So entstehen Ohrwürmer

“Ohrwürmer entstehen häufig bei automatisierten Tätigkeiten, bei denen das Gehirn nicht stark gefordert ist, wie zum Beispiel beim Fahrradfahren, Duschen, Rasieren, Putzen, Joggen und so weiter”, erklärt Dr. Reuter. Das bedeutet, dass man sich beim nächsten Mal gut überlegen sollte, ob man seinen Ohrwurm wirklich in der Arbeit preisgeben will. Schließlich deutet das darauf hin, dass das Arbeitsgedächtnis des Gehirns nicht wirklich ausgelastet ist und man ruhig mehr Hirnschmalz in seine ursprüngliche Tätigkeit setzen könnte.

Laut Dr.
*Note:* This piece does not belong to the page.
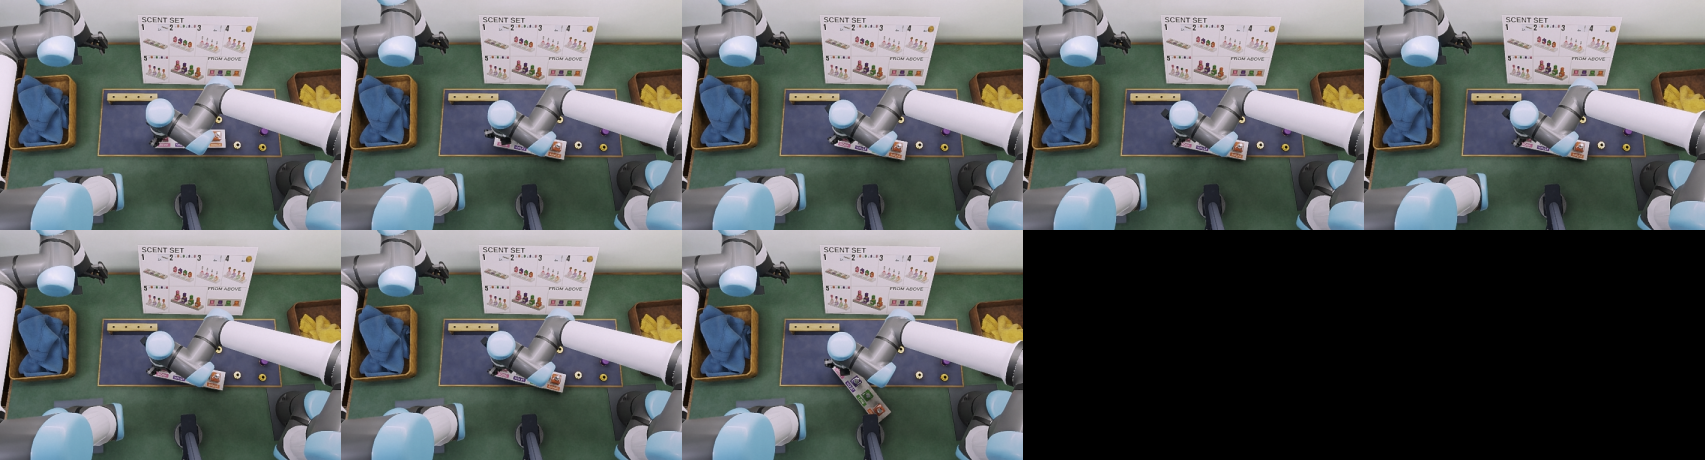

Reuter kann aber auch genau das Gegenteil ausschlaggebend sein: “Manchmal erscheinen sie auch, wenn man ermüdet oder gestresst ist oder wenn man das erste oder letzte Lied einer ganzen Reihe von Liedern noch im Ohr hat.” Das letzte Lied dann noch einmal ganz durchzuhören, ist übrigens nicht immer der heilige Gral, wenn man den Ohrwurm wieder loswerden will, aber dazu später mehr.

“Ohrwürmer entstehen häufig bei automatisierten Tätigkeiten, bei denen das Gehirn nicht stark gefordert ist, wie zum Beispiel beim Fahrradfahren, Duschen, Rasieren, Putzen, Joggen und so weiter.”

“Nach einer Erkenntnis von Timothy Griffiths aus dem Jahre 2003 (nachzulesen hier und hier) handelt es sich hier um eine Art ‘Warteschleifenmusik’ des Gehirns, indem das Gehirn in den stets vorhandenen zufälligen neuronalen Entladungen rhythmische oder musikalische Pattern hineindeutet, die dann als endlose Wiederholungen von (vorher gehörten) Musikausschnitten im Kopf ein Eigenleben entwickeln. Oft sind dies kurze und prägnante, sich immer wiederholende drei- bis viertaktige Themen in der Dauer von ca. 15-20 Sekunden.” Das Gehirn spielt sich also selber einen Streich, indem es normale Hirnsignale als Songs interpretiert, die dann stunden- oder teilweise tagelang im Kopf hängenbleiben.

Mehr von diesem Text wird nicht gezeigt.